Monthly Archives: September 2009

8 Tips to Get Started with Marketing Automation

“Where do I start?” is the question I get asked most by attendees of the MarketingSherpa B2B Marketing Summit in San Francisco. Marketing Automation is still very new for many companies, and it’s not immediately obvious how you can get started step-by-step. In this post I listed 8 ideas to address this question (and feel free to share yours in the comments!).

Choose Your Products and/or Business Unit

If you start doing marketing automation or lead nurturing, first focus on the most attractive subset of your prospects. For example, focus on a particular product or market segment with a high value. SAGE Publications, one of the presenters at the conference, has many business units with different marketing needs. They first focused their marketing automation efforts on academics who pick the text books for their classes, because winning over one teacher could mean selling hundreds of text books.
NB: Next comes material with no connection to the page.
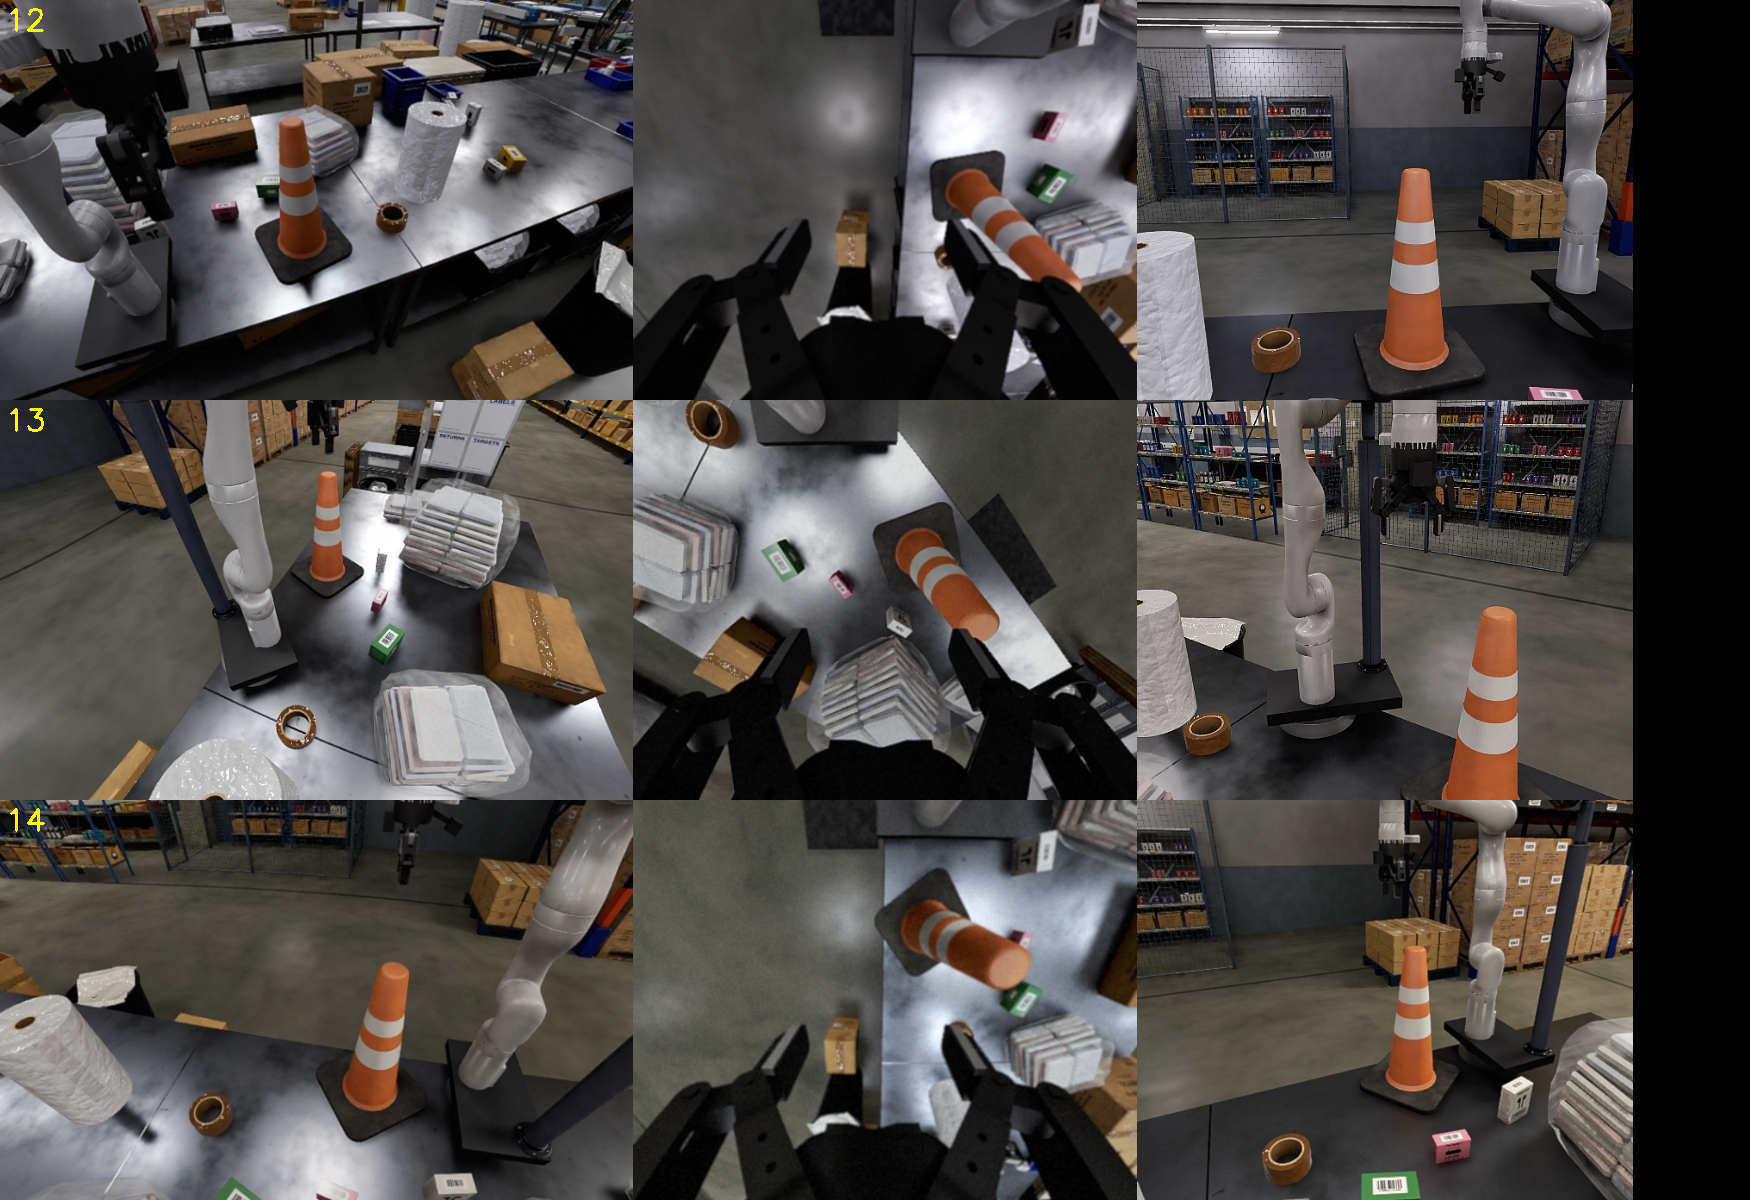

Make Sure You Have Enough Leads

An often made mistake is to nurture too small a database. If your problem is lack of raw leads, first address that problem. Genoo, another presenter, used Social Media to fill their prospect database, primarily leveraging LinkedIn Groups and LinkedIn Answers.

Set Your Goals

What is going to make your boss really happy? Is it more qualified leads, a higher percentage of marketing-sourced opportunities, better ROI on marketing investment, customer loyalty, or something else? Pick the most important one and make sure you deliver. The presentation of Ness Technologies clearly pointed out that the CFO can spend money in many ways: make sure you can justify the CFO’s investment in marketing.

Describe Your Lead Flow

Leads go through various stages, from new leads to existing customers. In each stage the follow-up may be different. Find out in which stage marketing can contribute most in the short term. Tom Hayden from SAGE Publications created a flowchart that guided discussions in the entire organization, from the sales teams to the CEO. It was used to gain consensus and set the right priorities.

Improve Your Data Quality

Marketing automation only works if you clean up junk leads, merge all duplicates, normalize company names, and verify all contact information. Additionally, enriching the data with the prospect’s interests makes it possible to better target your campaigns. National Instruments, another presenter at the MarketingSherpa conference, used website behavior to enrich the prospect profile and personalize lead nurturing campaigns.

Create Some Good Content

The key ingredient for lead nurturing is high-quality content, not about your solution itself, but about the broader issues that it addresses. Although more content is better, you can already start nurturing with a few pieces of good content. For example, Ness Technologies used 3 well-chosen content assets to run an entire campaign.

Make Sales Happy Quickly

Improved marketing will drive better-quality leads to sales, but it takes time and trial-and-error to get there. Create some goodwill by giving sales some quick results, for example a tool that alerts them when prospects visit the website. Or give them more background information on prospects: how did they find the website, which pages did they visit, what whitepapers did they download, and so on.

Don’t Worry About Failure

Okay, this may sound a little strange, but failure is not a big issue in online marketing. Just recognize it and change course and soon as possible. You can measure results fairly quickly, so use this information to learn as you go.

MarketingSherpa B2B Summit Comes Recommended

What impressed me about this conference is how well the speakers were selected. In this post I’ve only mentioned a couple of speakers, but all speakers brought up very relevant issues, and creative solutions to common marketing problems. If you’ve missed this conference, you can still attend the B2B Marketing Summit in Boston on October 5 and 6.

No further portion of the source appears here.